Billed as a natural history walk around Greenhill for Midsummer Day, it seemed fated from the start: the proposal to walk the old coach road from the Knowes along the Thorter Burn had to be abandoned due to forestry and landscape changes. The chosen alternative was to take in Blaeberry Toll, then the old farmsteads of Broadheadfold and Knowehead in the May Valley and back by way of a forestry walk over Craigbakie.

Midsummer morning arrived with heavy rain and mist shrouded hills. On or off? A call to Ron Taylor at Blaeberry Toll elicited the news that the rain was slackening and he could now see the hills. A visit from Ian Philip simultaneous with a call from Davie Doig and it was decided to carry on. In the square, any misgivings about the sanity of this decision were well concealed, but it was a somewhat doubtful and hesitant group that set out from the Craigbakie car park for Blaeberry Toll. Five minutes later, an already wet and bedraggled group arrived at the Tollhouse. Ron's slackening rain had tightened up and the hills were nowhere to be seen! However the welcome from a somewhat astonished Ron and Ann was warm and encouraging.

Ron proudly showed us the huge, pyramid topped stone post, still complete with its irons, which was one of the pair once supporting the toll-gate. He said that one day he might have it re-erected, and perhaps if he could find the other post and erect them with a gate it would be a splendid historical attraction and even more realistic (and profitable) if it was made operational! A local rival to the Skye bridge! Davie and Ron pointed out traces of the old tracks and roads which crossed these hills before the present modern road was constructed and Ann, in traditional custom, produced some delicious shortbread to hearten the travellers on their way.

Ten minutes later, after a steady trudge up the old Knowehead Road, we were at the lochan where we expected to see our first wildlife. In warm sunshine, on the previous morning's recce, my wife Greta and I had been rewarded with families of wigeon, gadwall, mallard and coot whilst the black-backed gull colony shrieked their alarm calls overhead, their white plumage brilliant in the sun. This day the contrast could not have been greater: a few unidentifiable shapes glided reflectionless in and out of the murk like ghost ships, and the gulls whirled wraithlike through the mist like shrieking banshees. The smaller lochan was a sodden sea of algae, flowerless lilies and flattened reeds.

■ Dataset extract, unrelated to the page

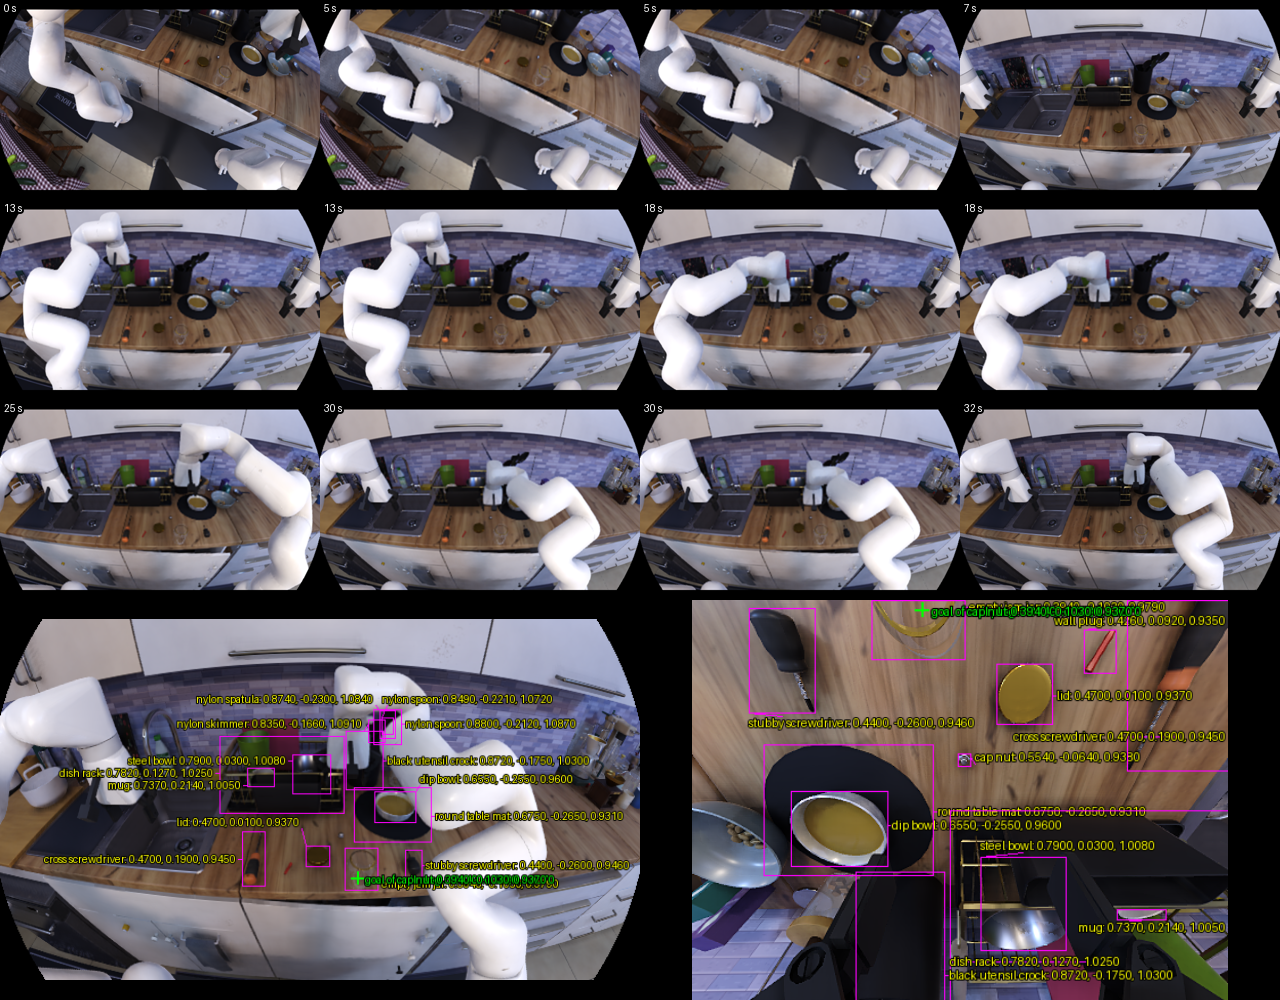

Back on the road, with a 4 to 5 kilometre walk ahead, was this the time to call it a day? Whether out of bravado or a feeling that conditions could only improve we moved on up and over the shoulder of Cock Law to the march (boundary) dyke. Only the yellow of the broom and gold of the gorse relieved the gloom, the colourful wildflowers of yesterday having the sense to keep their heads down. We pondered over the time, labour and material involved in the construction of many miles of these drystane dykes which crisscrossed the hills, but Davie explained that the material was all at hand and at regular intervals along the line could be seen the small outcrops and quarries where the rocks had been cut and blasted. Davie also recounted the occasion one winter when he had walked over this same spot with the fence and dyke buried many feet below in deep snow.

Down the hill and turning into the Broadheadfold road we diverted into the long soaking grass to avoid a truck loading timber. Yes, even in these conditions, forestry clearing was going on.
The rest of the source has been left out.